The company has rewarded and hasn’t neglected its employees as it grew, which is not always seen in the startup world and is a laudable act. For example, it rewarded them via the Naver agreement, by repurchasing employee stock options.
We note that during the hay days of a business it is important to celebrate victories.
But businesses should also remember that these are uncertain times right now. Cost management has to be a big factor in the minds of every startup, no matter what growth spurt it is going through.
The repurchase of stock options must be balanced with prudent spending or spending in other business aspects.
12-fold increase in Series C shares over A shares
To understand Carousell’s growth and value proposition, we can look at the value of its stock over the years.
Just looking at the Naver deal in September of last year shows the growth in value of Carousell. The Naver deal was made with the goal of using technology to make selling and buying even easier and more efficient.
Of the US $ 80 million deal with Naver, it appears only part of it was in newly issued shares.
Regulatory documents show that Naver and two other vehicles, Mirae Asset-Naver Asia Growth Investment and New Horizon Investment I, bought around US $ 23 million in new shares. They paid US $ 12.75 per common share and US $ 15.94 per “Sub-Class C” preferred share.
Naver and two other vehicles also purchased more than 4.3 million common and preferred shares from previous investors.
The vendors included Carousell co-founders Quek Siu Rui, Marcus Tan and Lucas Ngoo, angel investor Darius Cheung, as well as Rakuten, Sequoia India, 500 Startups, Golden Gate Ventures and Quest Ventures.
VentureCap Insights, an intelligence research platform, showed that Carousell’s Series A shares were issued at US $ 1.13 per share and Series B shares at US $ 11.05 per share.
This represents a 12-fold return for investors who own Series A shares, if we were to assume that the Naver consortium purchased those shares at a 15 percent discount from the last issue price.
A Series B investor who sells his shares would earn a return of 1.2 times per share.
Ecommerce boom to prop up Carousell’s IPO path
2020 has been a banner year for e-commerce. Consumers in Singapore are shopping online more than ever before, whether they are buying retail products, groceries, or food for delivery.
Data analytics firm GlobalData said e-commerce sales in Singapore accelerated further due to Covid-19. The compound annual growth rate of the e-commerce market reached S $ 8.3 billion in 2019 and is expected to reach S $ 9.5 billion in 2020.

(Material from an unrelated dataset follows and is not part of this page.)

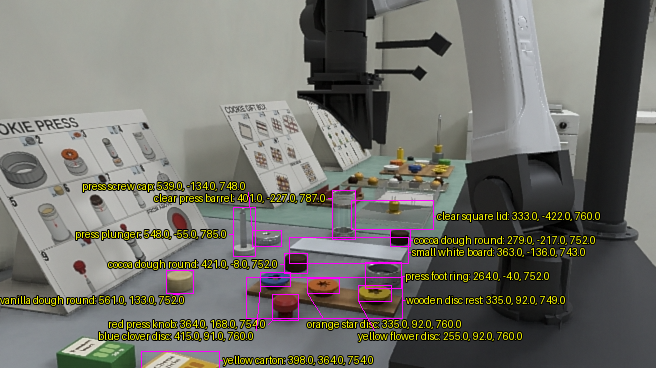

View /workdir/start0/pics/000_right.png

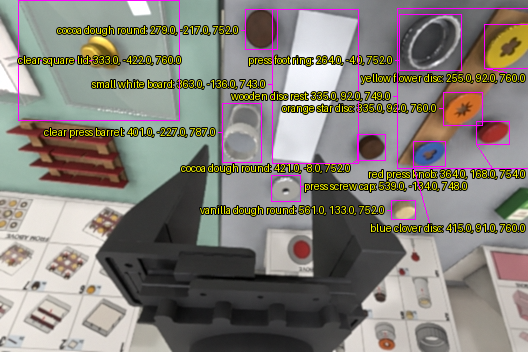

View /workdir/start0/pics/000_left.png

“The increase in consumer preference for online shopping during the epidemic will have a lasting effect on the country’s e-commerce market,” GlobalData said.
As Carousell’s accelerated growth rate was well sustained even before the pandemic, it has allowed the company to embark on a growth sprint over the past three years.
In November 2019, Carousell merged with 701Search, a classifieds company and subsidiary of Norwegian telecommunications company Telenor Group which has stakes throughout Southeast Asia. At the time, Carousell was valued at over US $ 850 million.
Then, in September 2020, Carousell landed an investment of US $ 80 million from South Korean tech company Naver to achieve a valuation of US $ 900 million, heading towards unicorn status.
In April, Carousell announced the launch of Carousell Auto Group, which includes its car classifieds platforms across the region.
If plans for Carousell’s PSPC deal come to fruition, the deal is expected to value the company up to US $ 1.5 billion.